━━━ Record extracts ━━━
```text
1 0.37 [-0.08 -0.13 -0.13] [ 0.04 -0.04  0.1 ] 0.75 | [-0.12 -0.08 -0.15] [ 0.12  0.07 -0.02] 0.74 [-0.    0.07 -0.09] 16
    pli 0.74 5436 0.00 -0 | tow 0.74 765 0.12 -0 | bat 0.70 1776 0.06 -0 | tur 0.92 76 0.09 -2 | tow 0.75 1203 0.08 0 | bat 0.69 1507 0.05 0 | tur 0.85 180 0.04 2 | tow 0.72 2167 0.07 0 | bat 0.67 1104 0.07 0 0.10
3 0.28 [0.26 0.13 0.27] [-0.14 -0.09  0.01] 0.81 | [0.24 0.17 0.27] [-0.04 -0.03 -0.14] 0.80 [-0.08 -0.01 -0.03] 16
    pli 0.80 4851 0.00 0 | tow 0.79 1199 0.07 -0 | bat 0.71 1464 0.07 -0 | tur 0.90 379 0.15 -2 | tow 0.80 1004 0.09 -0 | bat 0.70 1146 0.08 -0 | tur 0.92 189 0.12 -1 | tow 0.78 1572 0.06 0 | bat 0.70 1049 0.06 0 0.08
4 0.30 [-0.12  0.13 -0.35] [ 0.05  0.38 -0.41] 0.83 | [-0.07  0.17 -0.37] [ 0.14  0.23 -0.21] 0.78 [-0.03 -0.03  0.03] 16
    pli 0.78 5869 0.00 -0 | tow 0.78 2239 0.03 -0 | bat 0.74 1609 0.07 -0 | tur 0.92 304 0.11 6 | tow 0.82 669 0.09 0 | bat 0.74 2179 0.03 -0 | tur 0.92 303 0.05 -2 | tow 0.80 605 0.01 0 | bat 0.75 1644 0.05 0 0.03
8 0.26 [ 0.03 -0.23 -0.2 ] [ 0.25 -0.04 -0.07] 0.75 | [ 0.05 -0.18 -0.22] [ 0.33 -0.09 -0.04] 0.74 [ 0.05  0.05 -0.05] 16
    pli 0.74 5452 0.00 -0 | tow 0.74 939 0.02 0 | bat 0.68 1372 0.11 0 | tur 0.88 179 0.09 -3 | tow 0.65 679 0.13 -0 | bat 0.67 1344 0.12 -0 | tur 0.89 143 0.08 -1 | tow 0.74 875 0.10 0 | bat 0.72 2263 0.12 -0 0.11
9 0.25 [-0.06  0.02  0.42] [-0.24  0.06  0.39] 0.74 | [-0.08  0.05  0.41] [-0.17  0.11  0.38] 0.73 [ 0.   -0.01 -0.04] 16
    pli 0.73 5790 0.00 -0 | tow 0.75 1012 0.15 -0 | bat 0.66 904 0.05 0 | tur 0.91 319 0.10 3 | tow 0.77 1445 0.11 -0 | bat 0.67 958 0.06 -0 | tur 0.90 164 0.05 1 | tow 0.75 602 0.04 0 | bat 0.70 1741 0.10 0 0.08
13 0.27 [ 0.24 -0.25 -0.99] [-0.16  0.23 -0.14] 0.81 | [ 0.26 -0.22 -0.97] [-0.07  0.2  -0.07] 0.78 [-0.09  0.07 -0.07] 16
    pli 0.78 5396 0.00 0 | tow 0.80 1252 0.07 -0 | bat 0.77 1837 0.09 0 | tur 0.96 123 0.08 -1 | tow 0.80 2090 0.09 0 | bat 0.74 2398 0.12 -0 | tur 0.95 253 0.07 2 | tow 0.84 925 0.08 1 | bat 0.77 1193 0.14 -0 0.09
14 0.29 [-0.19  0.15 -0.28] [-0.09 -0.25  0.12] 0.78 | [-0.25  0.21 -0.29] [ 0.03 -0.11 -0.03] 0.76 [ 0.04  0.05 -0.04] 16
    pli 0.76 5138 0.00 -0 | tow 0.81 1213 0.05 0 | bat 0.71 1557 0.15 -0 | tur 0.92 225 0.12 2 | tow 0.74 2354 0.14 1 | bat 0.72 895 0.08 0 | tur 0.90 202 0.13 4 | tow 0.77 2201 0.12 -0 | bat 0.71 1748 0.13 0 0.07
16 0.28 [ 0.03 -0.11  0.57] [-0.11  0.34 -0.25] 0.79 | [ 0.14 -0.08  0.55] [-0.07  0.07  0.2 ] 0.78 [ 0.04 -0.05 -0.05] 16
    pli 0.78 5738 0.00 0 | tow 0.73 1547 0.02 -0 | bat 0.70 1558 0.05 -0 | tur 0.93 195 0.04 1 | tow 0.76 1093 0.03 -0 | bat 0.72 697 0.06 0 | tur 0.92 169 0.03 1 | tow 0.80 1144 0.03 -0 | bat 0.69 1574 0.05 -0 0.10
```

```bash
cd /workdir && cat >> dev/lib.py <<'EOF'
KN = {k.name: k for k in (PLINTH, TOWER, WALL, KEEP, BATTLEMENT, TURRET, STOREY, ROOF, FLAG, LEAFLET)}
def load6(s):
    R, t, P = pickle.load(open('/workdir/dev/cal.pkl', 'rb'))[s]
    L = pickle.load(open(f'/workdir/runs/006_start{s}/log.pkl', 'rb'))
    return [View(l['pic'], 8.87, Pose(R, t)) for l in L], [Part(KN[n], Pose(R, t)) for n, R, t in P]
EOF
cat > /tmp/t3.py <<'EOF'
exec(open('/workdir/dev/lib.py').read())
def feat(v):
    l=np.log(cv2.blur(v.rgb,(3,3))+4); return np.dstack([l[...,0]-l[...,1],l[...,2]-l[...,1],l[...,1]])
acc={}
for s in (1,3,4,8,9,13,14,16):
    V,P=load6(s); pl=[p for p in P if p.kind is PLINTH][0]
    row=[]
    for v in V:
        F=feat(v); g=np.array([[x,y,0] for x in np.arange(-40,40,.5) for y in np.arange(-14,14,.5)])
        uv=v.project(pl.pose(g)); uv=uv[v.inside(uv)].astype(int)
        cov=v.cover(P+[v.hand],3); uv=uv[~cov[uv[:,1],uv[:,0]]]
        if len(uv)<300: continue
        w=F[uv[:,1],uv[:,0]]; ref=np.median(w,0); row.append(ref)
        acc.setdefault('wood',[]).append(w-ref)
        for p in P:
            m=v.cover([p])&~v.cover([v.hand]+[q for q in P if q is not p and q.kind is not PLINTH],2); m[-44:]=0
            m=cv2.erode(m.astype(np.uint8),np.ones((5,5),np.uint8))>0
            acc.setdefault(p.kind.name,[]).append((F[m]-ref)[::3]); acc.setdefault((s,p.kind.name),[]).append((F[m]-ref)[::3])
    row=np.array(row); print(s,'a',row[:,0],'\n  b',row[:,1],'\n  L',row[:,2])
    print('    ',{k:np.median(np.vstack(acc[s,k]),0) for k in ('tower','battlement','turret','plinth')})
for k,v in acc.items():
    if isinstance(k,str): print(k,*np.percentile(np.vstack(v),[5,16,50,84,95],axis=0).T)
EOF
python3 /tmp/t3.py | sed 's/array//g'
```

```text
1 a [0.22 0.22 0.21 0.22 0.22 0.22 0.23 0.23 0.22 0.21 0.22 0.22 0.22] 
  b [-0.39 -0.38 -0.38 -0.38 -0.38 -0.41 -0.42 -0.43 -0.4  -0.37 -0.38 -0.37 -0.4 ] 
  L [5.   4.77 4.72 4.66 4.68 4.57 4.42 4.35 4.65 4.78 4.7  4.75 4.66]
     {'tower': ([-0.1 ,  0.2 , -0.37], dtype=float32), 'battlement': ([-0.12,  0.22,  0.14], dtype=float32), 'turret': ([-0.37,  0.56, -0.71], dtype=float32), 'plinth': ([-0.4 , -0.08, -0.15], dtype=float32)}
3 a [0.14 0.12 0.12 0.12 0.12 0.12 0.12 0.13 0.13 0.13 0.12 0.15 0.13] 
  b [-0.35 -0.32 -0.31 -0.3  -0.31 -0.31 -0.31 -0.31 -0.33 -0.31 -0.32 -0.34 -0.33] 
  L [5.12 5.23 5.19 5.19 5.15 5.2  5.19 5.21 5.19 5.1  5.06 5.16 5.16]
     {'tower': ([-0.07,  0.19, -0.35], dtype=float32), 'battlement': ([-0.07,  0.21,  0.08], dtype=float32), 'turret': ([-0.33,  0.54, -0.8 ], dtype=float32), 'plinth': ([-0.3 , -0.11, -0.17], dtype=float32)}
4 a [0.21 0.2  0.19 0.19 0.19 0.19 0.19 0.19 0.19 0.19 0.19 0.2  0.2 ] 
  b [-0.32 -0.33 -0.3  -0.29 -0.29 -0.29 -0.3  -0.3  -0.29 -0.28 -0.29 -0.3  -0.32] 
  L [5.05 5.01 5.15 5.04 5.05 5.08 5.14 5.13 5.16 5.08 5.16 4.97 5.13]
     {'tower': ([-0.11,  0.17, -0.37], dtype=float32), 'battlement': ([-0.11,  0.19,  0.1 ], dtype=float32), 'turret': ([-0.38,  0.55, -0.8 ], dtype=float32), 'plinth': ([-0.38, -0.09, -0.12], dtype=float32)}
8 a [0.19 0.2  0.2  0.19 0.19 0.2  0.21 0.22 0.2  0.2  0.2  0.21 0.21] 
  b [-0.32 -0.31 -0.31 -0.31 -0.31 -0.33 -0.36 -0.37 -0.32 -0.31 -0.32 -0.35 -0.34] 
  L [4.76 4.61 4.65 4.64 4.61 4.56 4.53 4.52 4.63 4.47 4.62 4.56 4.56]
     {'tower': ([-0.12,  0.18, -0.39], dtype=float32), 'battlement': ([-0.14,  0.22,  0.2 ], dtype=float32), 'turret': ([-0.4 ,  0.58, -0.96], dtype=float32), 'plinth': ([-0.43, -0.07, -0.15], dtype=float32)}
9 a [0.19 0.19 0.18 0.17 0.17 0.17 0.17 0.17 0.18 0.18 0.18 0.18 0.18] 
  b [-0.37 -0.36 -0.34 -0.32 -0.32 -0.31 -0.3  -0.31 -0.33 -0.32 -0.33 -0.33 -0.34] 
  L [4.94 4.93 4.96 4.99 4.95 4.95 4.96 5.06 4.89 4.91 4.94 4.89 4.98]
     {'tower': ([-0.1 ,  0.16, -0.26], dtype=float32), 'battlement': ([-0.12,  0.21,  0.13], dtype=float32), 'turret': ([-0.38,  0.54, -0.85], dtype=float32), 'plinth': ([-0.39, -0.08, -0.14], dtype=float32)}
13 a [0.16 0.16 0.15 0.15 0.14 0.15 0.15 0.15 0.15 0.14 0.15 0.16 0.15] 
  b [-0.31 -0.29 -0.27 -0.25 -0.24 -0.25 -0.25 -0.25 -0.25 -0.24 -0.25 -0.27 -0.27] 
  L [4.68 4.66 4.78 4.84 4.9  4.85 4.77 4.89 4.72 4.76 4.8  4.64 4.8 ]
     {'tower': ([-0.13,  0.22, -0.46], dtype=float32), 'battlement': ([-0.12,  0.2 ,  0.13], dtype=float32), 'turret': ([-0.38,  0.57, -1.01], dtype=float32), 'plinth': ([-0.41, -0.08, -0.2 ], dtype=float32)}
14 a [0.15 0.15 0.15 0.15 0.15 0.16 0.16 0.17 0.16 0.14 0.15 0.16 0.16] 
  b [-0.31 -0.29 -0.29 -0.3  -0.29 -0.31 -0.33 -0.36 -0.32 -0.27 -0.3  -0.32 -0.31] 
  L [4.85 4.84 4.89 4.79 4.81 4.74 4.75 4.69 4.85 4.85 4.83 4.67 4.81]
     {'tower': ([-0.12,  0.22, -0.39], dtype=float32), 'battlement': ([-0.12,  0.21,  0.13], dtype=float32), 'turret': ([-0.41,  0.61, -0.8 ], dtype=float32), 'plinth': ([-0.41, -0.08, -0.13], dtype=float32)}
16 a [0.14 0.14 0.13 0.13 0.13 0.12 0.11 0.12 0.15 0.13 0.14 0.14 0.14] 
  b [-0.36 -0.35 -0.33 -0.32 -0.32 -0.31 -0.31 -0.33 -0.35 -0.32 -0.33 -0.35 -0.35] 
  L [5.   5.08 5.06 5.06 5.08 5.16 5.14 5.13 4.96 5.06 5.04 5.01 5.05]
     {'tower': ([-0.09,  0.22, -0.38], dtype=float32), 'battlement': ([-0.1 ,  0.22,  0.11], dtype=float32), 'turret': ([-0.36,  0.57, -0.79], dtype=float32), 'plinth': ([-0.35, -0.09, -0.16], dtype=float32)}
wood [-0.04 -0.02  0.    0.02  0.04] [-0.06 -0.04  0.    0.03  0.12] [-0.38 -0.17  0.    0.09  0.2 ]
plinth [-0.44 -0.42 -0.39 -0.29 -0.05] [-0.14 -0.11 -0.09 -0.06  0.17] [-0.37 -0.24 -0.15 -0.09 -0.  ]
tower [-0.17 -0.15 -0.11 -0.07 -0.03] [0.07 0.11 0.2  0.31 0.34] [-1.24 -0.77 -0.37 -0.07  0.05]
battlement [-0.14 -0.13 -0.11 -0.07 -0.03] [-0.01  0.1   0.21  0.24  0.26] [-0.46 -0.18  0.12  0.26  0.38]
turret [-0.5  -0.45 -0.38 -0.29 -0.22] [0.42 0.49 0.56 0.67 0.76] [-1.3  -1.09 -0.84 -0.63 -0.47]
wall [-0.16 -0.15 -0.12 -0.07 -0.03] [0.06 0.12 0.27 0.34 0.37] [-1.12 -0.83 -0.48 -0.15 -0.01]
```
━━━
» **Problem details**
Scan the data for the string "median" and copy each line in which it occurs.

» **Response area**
        w=F[uv[:,1],uv[:,0]]; ref=np.median(w,0); row.append(ref)
    print('    ',{k:np.median(np.vstack(acc[s,k]),0) for k in ('tower','battlement','turret','plinth')})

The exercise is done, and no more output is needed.